La ciudad y las estrellas (The City and the Stars) tiene la sencillez y la armonía de un cuento de hadas. Diaspar es la última ciudad de la Tierra, y lleva ya mil millones de años de existencia. Es autosuficiente, está totalmente aislada, y funciona gracias a una maquina­ria prodigiosa. Los ciudadanos no tienen ombligo, pues han nacido por medios antinaturales. El «modelo» de cada individuo se alma­cena en los bancos de memoria de la ciudad, y todos se reencarnan varias veces, cada tantos milenios. La gente no tiene urgencia por escudriñar, por abandonar Diaspar y enfrentar el interminable de­sierto que cubre el planeta. Tienen al alcance de la mano infinitos entretenimientos: juegos, prácticas sexuales, artes y ciencias. Han sido condicionados para evitar el mundo exterior, y sus leyendas di­cen que alguna vez la humanidad rigió un imperio galáctico, pero que fue obligada a regresar al planeta Tierra por temibles invasores del más allá. Volver a aventurarse en el espacio, e incluso dar un paso fuera de las murallas de la ciudad, sería provocar tontamente la ira de aquellos invasores.

Nuestro héroe, Alvin, es un mutante, el primer individuo com­pletamente nuevo «nacido» en Diaspar después de incon-tables mi­llones de años. Lo obsesiona una inexplicable necesidad de aban­donar la ciudad, y con ese fin explora todas las bocas de aire y cualquier otra vía posible de escape. Desde una alta torre puede di­visar el desierto y las estrellas cuando cae la noche. Es un momento de epifanía. Con la ayuda del ordenador central de la ciudad, des­cubre un sistema ferroviario subterráneo que todavía tiene una línea que funciona. Al fin ha encontrado una salida. El tren auto­mático lo traslada hasta el valle de Lys, un oasis olvidado, habitado por una tribu de bucólicos telépatas, y de ahí finalmente emprende la marcha a las estrellas.

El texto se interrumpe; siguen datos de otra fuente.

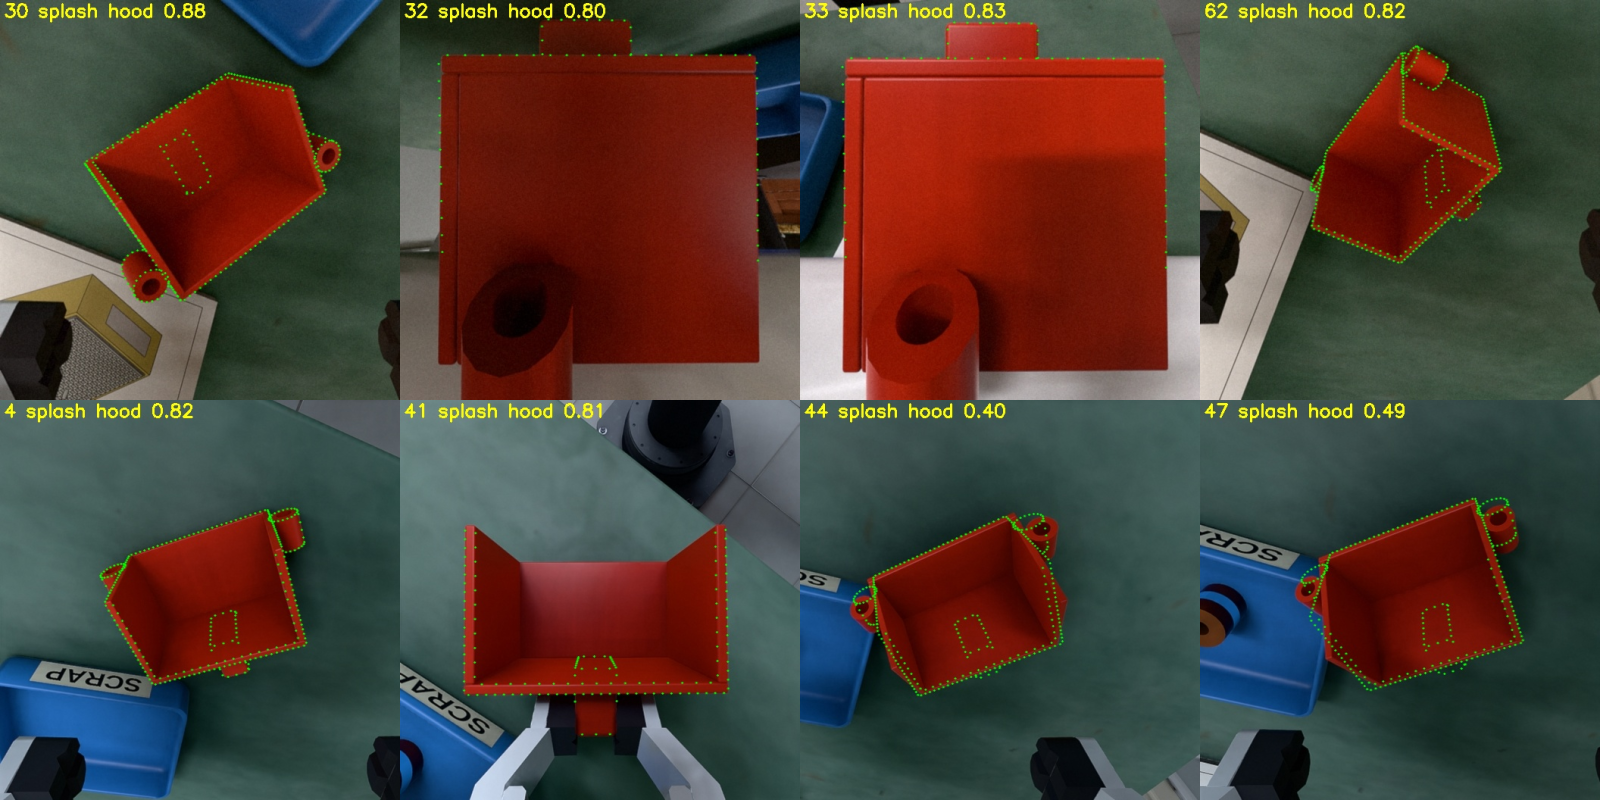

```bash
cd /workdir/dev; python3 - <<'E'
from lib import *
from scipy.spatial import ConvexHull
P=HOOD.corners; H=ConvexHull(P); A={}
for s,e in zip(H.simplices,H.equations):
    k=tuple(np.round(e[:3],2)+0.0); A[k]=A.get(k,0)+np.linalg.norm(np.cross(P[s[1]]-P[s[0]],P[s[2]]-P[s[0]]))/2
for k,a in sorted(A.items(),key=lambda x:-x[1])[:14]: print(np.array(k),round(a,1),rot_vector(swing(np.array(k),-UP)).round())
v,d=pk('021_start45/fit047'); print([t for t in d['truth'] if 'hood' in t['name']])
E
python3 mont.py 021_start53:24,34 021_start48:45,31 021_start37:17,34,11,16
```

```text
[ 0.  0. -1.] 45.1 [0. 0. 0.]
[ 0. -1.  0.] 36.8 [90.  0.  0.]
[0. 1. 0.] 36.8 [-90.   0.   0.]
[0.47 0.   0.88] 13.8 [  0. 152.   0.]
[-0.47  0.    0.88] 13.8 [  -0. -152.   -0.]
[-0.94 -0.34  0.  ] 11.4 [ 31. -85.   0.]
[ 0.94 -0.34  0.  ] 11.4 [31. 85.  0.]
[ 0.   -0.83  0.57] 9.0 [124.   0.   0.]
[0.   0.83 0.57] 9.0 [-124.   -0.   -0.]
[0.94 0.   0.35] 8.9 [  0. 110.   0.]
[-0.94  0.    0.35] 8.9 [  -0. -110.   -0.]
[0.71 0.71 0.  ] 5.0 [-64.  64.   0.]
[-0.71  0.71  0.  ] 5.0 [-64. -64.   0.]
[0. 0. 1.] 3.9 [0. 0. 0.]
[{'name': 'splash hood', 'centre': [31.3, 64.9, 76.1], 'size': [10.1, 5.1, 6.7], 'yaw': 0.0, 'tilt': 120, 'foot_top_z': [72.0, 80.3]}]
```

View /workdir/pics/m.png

Como es habitual en la ficción de Clarke, la caracterización de los personajes es mínima, y el diálogo embarazosamente pomposo, pero el relato consigue evocar un sentimiento infantil de asombro y maravilla. La investigación de Alvin es arquetípica en la ciencia fic­ción: la ruptura de un mundo cerrado, el descubrimiento de la ver­dadera naturaleza de la realidad; y el retorno con dones traídos de las estrellas que revitalizarán una sociedad estancada. Como El fin de la eternidad, de Asimov, lo mismo que tantas otras novelas de cf anteriores y posteriores, el libro de Clarke termina con una señal de optimismo: «En todas partes las estrellas aún eran jóvenes, la luz de la mañana persistía, y el hombre transitará nuevamente el ca­mino que recorrió una vez».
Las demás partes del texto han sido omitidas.